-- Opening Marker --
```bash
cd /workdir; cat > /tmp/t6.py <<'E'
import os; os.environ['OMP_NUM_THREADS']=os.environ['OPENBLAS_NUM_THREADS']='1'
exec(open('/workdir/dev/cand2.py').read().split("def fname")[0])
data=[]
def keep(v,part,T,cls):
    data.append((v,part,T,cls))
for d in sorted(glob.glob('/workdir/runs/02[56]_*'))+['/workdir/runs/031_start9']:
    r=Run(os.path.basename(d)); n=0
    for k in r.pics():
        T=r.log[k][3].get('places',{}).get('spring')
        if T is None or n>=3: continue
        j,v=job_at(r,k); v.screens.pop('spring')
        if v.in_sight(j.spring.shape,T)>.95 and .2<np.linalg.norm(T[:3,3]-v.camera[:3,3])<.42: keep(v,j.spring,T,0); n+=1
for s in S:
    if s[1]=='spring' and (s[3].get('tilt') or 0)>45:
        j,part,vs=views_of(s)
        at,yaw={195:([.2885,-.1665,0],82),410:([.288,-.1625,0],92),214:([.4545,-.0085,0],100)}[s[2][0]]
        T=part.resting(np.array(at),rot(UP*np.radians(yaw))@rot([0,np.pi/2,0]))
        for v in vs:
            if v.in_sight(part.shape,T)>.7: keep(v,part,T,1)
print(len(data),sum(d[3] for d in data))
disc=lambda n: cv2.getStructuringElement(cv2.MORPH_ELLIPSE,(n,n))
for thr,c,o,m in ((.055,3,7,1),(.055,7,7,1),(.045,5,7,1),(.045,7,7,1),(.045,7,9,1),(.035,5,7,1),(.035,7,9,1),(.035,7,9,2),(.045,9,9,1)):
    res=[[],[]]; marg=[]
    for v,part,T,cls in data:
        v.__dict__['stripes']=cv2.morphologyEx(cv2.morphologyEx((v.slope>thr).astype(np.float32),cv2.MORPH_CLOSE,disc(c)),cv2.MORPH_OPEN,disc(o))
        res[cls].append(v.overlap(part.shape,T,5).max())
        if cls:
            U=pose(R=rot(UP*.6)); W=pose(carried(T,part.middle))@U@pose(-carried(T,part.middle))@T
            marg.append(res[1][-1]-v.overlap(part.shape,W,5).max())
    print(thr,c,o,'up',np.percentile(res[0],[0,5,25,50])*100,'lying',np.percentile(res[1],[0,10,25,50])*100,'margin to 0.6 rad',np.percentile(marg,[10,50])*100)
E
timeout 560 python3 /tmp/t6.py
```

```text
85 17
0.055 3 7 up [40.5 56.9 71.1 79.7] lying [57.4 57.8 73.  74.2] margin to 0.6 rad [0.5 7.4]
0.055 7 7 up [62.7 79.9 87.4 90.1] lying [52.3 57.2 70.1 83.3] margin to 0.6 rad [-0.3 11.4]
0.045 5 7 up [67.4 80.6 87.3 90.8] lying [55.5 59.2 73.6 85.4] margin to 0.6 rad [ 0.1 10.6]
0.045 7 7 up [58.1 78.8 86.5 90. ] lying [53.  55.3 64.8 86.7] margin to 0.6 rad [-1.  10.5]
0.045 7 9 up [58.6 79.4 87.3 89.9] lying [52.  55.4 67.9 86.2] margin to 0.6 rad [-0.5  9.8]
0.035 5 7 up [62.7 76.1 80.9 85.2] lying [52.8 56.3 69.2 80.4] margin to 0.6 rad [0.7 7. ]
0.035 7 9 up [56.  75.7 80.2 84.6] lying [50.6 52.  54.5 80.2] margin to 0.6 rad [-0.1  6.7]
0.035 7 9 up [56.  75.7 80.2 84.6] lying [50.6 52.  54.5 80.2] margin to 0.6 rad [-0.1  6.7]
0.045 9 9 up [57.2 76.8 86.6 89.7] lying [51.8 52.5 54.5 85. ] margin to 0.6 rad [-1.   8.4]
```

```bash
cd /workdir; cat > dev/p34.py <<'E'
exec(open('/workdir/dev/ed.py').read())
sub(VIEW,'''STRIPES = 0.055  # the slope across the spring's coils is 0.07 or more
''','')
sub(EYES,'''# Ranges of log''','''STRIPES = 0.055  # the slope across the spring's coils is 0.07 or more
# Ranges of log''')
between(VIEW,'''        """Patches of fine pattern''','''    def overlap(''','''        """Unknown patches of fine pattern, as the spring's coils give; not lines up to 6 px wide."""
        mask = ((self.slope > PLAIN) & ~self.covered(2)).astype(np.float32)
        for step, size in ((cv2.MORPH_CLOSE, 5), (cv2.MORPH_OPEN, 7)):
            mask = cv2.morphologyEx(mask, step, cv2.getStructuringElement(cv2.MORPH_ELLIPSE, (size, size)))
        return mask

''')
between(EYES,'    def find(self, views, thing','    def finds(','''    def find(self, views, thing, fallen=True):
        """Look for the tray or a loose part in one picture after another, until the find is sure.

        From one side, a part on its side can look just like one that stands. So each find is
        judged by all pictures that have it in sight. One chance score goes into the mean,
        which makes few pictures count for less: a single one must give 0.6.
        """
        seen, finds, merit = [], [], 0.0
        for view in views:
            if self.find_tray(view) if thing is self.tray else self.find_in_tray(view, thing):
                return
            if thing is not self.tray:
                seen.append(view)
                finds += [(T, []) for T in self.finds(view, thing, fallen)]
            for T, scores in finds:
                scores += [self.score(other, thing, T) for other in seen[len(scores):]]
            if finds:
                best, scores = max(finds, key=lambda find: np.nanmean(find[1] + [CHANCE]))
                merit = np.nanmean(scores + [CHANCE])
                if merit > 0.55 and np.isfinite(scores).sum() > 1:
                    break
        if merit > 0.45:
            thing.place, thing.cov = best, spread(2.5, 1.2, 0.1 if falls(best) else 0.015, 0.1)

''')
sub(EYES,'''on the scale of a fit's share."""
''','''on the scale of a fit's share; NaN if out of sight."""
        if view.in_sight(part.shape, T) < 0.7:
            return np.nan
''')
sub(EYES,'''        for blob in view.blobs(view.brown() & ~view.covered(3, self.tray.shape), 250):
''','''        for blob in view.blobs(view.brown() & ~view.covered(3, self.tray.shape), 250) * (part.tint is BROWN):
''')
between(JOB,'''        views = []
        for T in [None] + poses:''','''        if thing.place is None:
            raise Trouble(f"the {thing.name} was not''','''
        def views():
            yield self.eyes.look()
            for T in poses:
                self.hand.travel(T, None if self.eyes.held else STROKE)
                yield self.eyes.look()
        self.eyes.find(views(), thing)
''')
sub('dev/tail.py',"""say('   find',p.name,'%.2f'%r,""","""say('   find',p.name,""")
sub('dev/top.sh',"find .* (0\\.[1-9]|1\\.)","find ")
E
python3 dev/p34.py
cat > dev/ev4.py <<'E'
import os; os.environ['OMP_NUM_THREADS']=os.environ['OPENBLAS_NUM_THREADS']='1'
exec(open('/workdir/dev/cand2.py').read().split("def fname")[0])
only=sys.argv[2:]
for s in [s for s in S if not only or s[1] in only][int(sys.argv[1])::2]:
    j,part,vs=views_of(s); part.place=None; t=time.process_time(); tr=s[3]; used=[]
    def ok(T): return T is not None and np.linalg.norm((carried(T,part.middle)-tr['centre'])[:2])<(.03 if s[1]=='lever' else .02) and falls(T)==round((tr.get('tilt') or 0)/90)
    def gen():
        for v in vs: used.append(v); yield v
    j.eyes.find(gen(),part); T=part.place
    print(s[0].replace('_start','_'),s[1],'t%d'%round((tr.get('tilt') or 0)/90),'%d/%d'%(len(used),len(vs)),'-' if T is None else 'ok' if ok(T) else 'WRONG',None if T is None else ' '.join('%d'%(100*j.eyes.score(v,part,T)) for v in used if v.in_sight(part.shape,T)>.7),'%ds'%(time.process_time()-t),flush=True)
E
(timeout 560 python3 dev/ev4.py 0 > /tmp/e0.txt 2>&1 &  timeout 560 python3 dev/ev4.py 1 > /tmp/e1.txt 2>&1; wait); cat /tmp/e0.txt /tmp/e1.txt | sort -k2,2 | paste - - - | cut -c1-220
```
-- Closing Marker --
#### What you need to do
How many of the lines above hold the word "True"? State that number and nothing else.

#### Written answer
2